Forget’s first introduction to basic income happened more than a decade ago.
“I’m actually a health economist, I work in the Health Sciences Centre in Winnipeg and this is in the core of Winnipeg, one of the poorest neighbourhoods in Canada and our clientele is made up largely of people from the surrounding neighbourhood and people from remote northern communities who are flown into Winnipeg for complex surgery for example.
The author noted that close proximity to the hospital and Winnipeg Harvest, the province’s largest food bank provided more than ample opportunity to delve into the root causes of client and patient visits.
“You don’t have to talk to many patients in the waiting room or to talk to the clinicians or to walk through the hallways to realize that were using the health care system to treat the consequences of poverty. People are in hospitals, not usually because their victims of a virus or victims of some unusual and complex circumstance, they’re there because in many cases they’ve lived really hard long lives, working in hard jobs, living in inadequate housing, living with poor diets,” Forget explained. “It’s very frustrating to work under those circumstances because when your a health economist the only question people ever ask for you is how are we going to pay for the healthcare system going forward? and you want to shake people sometimes and say we don’t need more money in the healthcare system, what we need is more money in peoples hands so they can make decisions and live reasonable lives and take care of themselves before the consequences of poverty come to bite.”
While the hospital and the food banks might provide tertiary fields of scope on issues like complex physical maladies and food insecurity, Forget believes there is an under current when it comes to the emotional toll of living in or on the edge of poverty and many Canadians are using pharmaceutical assistance to combat psychological effects.
“I was having lunch with a group of volunteers who were also clients of the food bank and all of us women were sitting around a table and one woman started to tell a long and complicated story that got more and more confused in the telling.

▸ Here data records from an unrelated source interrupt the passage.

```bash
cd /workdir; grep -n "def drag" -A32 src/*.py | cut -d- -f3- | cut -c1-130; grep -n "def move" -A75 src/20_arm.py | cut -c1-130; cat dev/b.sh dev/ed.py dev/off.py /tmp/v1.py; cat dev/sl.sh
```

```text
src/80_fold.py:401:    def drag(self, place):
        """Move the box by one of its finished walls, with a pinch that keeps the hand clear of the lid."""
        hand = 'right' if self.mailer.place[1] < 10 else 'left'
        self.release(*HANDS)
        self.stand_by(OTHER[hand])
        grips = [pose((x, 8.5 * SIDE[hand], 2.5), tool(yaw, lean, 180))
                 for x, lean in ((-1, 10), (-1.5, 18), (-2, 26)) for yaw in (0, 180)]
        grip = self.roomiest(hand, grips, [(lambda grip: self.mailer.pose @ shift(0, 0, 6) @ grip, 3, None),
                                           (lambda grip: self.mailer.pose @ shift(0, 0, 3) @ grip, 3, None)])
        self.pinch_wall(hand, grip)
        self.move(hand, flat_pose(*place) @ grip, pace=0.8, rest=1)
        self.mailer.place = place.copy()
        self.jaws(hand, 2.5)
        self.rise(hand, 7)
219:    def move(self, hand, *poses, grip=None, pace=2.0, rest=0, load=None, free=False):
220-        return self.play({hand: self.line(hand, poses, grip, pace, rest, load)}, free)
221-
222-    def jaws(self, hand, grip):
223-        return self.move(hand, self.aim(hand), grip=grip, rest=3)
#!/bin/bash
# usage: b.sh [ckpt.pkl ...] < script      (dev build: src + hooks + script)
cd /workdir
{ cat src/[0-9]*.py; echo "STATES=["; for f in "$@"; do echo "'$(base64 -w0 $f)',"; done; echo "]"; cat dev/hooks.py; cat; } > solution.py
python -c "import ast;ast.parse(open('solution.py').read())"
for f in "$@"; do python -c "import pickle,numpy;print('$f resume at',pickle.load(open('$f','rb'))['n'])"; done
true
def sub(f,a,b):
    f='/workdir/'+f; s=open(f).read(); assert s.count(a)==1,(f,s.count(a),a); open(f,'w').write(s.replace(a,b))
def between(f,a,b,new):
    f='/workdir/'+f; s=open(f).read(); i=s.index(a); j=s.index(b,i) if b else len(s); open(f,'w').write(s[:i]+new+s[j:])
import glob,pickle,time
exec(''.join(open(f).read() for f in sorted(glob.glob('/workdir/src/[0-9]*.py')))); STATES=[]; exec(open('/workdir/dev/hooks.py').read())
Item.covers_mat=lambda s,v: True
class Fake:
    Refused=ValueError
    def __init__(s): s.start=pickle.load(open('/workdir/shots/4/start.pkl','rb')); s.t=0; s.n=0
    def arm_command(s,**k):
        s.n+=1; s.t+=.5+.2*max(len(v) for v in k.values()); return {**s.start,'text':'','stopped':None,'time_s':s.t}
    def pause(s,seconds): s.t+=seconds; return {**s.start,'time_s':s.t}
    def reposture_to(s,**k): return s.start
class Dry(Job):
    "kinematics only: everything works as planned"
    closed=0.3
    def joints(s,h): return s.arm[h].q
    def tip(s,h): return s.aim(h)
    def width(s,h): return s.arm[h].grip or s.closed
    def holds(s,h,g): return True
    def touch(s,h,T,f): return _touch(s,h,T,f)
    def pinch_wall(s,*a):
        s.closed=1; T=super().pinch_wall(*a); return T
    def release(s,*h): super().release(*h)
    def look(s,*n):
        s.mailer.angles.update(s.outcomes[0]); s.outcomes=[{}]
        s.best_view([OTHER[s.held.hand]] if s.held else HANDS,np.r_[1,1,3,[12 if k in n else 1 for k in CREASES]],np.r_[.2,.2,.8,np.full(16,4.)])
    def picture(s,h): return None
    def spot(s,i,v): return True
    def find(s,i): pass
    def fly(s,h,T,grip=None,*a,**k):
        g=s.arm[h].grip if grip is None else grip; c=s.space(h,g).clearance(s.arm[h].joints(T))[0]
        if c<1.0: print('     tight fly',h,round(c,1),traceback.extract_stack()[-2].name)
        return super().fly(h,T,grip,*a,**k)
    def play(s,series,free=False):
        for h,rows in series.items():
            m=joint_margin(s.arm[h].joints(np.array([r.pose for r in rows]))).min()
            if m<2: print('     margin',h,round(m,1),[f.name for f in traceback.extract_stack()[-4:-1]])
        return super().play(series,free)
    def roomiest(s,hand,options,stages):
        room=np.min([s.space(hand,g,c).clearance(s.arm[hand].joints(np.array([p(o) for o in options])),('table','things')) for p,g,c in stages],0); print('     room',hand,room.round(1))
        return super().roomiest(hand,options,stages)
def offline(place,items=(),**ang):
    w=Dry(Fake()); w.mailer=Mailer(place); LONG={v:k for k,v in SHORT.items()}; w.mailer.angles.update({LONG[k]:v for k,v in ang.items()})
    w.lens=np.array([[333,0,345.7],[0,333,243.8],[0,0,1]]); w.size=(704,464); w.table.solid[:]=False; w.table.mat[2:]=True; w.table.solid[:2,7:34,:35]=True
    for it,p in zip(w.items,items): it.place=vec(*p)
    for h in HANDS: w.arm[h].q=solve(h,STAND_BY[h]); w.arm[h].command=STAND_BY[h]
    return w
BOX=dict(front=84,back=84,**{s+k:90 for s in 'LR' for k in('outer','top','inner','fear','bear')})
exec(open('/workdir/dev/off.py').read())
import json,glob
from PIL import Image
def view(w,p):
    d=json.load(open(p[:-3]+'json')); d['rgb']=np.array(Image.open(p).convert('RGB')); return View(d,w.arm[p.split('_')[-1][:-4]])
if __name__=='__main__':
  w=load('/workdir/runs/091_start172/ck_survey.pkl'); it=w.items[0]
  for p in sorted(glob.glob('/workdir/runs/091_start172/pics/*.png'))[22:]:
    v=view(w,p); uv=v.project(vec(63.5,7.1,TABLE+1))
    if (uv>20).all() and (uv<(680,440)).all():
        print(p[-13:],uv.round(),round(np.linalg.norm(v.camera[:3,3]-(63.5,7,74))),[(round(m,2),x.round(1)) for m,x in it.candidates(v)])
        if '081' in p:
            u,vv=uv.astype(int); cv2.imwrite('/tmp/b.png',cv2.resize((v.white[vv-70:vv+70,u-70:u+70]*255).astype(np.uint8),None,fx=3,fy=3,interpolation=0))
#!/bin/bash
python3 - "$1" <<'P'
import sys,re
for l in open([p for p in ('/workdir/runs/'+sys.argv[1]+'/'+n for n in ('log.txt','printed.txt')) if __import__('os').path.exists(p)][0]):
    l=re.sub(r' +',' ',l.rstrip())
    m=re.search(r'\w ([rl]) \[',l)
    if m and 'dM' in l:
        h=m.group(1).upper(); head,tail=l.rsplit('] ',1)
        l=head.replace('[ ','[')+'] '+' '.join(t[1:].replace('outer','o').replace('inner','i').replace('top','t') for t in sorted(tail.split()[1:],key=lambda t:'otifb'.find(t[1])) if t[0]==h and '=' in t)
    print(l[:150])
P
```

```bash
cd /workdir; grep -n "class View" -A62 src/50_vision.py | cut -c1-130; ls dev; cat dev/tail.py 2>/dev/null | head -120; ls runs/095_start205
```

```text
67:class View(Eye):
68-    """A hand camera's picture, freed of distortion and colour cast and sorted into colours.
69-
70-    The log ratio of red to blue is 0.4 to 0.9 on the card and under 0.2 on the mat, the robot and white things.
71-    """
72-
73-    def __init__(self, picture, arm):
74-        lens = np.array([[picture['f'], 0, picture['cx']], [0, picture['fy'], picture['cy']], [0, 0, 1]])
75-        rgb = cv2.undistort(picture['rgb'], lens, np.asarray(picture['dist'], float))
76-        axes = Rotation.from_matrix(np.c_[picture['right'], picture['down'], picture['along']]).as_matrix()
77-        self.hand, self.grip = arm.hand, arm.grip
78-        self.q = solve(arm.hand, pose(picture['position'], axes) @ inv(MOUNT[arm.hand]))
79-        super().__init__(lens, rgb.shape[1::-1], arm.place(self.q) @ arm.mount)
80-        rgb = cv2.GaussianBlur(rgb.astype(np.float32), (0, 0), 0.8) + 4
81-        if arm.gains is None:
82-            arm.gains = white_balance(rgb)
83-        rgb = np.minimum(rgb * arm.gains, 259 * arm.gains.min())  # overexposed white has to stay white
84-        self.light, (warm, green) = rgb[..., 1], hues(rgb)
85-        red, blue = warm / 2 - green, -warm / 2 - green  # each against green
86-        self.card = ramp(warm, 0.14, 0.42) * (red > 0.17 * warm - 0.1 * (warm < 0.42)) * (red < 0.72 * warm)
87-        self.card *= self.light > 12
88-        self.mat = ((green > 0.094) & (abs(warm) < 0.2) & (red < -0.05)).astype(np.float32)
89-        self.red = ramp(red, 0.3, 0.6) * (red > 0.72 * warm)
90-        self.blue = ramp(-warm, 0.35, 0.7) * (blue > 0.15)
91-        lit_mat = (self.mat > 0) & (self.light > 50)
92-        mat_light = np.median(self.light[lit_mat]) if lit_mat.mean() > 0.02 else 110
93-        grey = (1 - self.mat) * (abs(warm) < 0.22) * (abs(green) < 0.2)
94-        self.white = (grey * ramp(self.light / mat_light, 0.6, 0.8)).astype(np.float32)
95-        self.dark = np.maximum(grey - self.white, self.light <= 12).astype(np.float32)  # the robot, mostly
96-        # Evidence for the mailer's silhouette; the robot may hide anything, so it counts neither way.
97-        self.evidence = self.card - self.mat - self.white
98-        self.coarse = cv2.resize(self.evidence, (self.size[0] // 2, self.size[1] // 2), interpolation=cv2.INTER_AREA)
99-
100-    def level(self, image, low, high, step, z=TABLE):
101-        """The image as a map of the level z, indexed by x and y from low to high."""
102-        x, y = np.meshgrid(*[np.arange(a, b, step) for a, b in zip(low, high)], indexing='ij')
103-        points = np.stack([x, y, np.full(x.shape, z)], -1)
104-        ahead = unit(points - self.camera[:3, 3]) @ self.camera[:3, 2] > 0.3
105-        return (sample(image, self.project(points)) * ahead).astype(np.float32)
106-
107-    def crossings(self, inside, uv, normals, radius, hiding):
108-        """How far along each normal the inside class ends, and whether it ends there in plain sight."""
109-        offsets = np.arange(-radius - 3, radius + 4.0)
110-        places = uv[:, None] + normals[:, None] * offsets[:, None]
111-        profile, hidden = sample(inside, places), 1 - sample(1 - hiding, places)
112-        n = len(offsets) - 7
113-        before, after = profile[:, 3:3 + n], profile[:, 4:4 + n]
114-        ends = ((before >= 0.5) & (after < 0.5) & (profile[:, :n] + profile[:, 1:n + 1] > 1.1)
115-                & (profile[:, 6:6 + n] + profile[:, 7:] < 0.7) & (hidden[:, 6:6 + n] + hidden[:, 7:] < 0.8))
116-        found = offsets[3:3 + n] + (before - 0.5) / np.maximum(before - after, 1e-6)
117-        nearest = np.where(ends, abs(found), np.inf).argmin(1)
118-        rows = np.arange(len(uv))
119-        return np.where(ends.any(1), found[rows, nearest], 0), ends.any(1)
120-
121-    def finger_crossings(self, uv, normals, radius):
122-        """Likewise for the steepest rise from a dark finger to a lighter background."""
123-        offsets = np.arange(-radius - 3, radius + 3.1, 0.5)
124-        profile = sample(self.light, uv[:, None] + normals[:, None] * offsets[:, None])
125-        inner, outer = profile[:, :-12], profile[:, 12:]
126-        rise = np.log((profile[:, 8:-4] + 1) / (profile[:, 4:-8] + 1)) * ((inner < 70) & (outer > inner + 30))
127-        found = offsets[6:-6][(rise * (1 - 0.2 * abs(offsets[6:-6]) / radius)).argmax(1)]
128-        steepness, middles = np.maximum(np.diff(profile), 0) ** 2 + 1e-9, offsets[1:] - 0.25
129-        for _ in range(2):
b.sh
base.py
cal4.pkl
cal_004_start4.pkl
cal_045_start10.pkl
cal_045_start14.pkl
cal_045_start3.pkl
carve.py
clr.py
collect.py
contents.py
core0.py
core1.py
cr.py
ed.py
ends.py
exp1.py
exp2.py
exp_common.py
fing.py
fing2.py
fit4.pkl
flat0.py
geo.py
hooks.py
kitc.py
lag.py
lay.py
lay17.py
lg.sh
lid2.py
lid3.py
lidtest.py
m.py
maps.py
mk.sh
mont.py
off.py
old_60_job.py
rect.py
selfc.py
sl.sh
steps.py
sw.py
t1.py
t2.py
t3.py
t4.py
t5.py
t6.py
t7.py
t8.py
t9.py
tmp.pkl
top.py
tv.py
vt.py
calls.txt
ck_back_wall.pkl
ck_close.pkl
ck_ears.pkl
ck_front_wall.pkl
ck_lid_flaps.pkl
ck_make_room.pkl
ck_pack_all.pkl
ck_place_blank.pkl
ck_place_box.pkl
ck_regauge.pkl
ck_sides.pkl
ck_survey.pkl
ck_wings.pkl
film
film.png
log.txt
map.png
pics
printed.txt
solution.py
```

She stopped mid way and laughed and blamed her confusion on brain fog that she attributed to a recent change in her medication,” Forget recalled. “What happened next shouldn’t have surprised me, people started to talk about their prescription drugs and they were reaching into knapsacks and into purses and pulling pill bottles out and comparing. And I realized with a bit of a shock that I was the only person at that table who didn’t have a prescription for an anti-depressant. I found that shocking but I shouldn’t have because I know that in Canada we medicate the consequences of poverty, we medicate poverty, we medicate the anger and the despair of parents who can’t feed their kids with out recourse to a food bank.”
Forget contends that mentally unburdening those that are living under the spectre of poverty will lead to a better life for all Canadians.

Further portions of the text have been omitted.